Przywołując dramatyczny koniec II Rzeczypospolitej i pamiętając, że historia, niestety, „nigdy nikogo niczego nie nauczyła”, warto jest jednak dokonać pewnego porównania, które można potraktować jako inspirację do refleksji, a w skrajnym przypadku jako przestrogę. Krótko mówiąc: jak dzisiaj, w zupełnie odmiennych od dwudziestolecia międzywojennego warunkach, zabiegamy w III RP o zapewnienie naszego bezpieczeństwa narodowego?
Od kilkunastu lat jesteśmy w strukturach Paktu Północnoatlantyckiego, jesteśmy również członkiem Unii Europejskiej i taki status quo działa usypiająco. Większość obywateli III RP żyje w błogim przekonaniu, że nikt nam nie zagraża, a jeśli już – to obroni nas NATO. Co więcej – działania naszych władz państwowych, zwłaszcza ostatniej ekipy, utwierdzają obywateli w tym przekonaniu.
Wysiłek militarny II Rzeczypospolitej
Po 1918 roku i sprawnym „sklejeniu” Polski z trzech czasami niezbyt pasujących do siebie ziem dawnych zaborów, a nawet po zwycięskiej wojnie z bolszewikami w 1920 r., nikt z naszej ówczesnej klasy politycznej nie miał złudzeń, że „cud odzyskanej niepodległości” jest darem ofiarowanym Polakom raz na zawsze. Szczególnie trzeźwo patrzył na ten problem Józef Piłsudski, mający po roku 1926 decydujący wpływ na kształtowanie się priorytetów II RP.
Nie było zatem sprawą przypadkową, że największą pozycją w budżecie państwa było wojsko, że realizowano z rozmachem i w dodatku niebywałym tempie budowę COP, czyli rodzimego przemysłu zbrojeniowego. Warto w tym miejscu przypomnieć, że nasza produkcja zbrojeniowa była jak na owe czasy bardzo nowoczesna, ale również – co przez całe lata było zakłamywane – że mieliśmy nie tylko liczną, dobrze zorganizowaną i wyszkoloną armię, ale że była ona również przyzwoicie wyposażona. Jeśli dodać do tego, że od połowy lat trzydziestych mieliśmy 5 mln Polaków, którzy wcześniej odbyli służbę wojskową i byli przeszkoleni w posługiwaniu się bronią, to zacytowany, co zrozumiałe, propagandowy slogan, nie wydaje się oderwany od rzeczywistości.
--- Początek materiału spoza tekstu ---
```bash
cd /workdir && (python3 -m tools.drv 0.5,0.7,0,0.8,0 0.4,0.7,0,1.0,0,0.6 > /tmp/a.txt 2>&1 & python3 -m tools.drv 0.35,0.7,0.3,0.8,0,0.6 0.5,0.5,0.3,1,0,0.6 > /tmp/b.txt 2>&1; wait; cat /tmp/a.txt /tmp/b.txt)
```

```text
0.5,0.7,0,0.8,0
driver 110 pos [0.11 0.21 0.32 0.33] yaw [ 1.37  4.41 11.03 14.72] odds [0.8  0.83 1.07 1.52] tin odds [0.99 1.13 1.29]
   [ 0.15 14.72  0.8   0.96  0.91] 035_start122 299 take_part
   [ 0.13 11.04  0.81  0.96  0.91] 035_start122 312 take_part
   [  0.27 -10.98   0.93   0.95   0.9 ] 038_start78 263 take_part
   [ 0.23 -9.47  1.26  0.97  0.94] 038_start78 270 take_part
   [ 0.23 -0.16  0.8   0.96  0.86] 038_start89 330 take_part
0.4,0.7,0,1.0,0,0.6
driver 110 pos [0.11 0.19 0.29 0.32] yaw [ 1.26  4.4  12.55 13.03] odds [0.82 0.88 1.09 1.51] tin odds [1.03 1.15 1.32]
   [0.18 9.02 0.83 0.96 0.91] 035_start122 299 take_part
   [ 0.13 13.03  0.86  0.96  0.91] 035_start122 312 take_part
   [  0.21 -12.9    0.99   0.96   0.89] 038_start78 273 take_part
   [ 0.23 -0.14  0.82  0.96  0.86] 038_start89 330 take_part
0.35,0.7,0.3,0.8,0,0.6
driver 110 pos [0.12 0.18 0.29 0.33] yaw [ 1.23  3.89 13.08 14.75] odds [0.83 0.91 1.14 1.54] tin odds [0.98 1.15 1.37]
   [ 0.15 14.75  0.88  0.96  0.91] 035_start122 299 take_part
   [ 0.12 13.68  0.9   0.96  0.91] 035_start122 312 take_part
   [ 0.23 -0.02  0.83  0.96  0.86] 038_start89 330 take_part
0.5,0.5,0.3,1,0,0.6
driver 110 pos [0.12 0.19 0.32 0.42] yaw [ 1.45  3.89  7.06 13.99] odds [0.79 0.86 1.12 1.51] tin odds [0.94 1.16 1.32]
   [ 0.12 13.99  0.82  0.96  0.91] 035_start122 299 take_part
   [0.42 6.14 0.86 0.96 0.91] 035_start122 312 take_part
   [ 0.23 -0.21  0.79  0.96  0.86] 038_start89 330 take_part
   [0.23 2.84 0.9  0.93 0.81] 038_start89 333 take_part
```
To, że nie daliśmy rady dwóm najeźdźcom w 1939 r. nie oznacza, iż nonszalancko podchodziliśmy do naszej niepodległości. Trzeba też koniecznie przypomnieć, że w społeczeństwie polskim dominowała postawa patriotyczna, służbę w wojsku traktowano nie tylko jako obowiązek, ale również jako zaszczyt, a w kreowaniu takich postaw kluczową rolę odgrywały władze państwowe, szkoły i Kościół rzymskokatolicki. Przykładem gotowości do ponoszenia ofiar w obronie ojczyzny może być fakt, że gdy na kilka miesięcy przed wybuchem wojny organizowano oddział „żywych torped” – nie było trudności ze znalezieniem ochotników.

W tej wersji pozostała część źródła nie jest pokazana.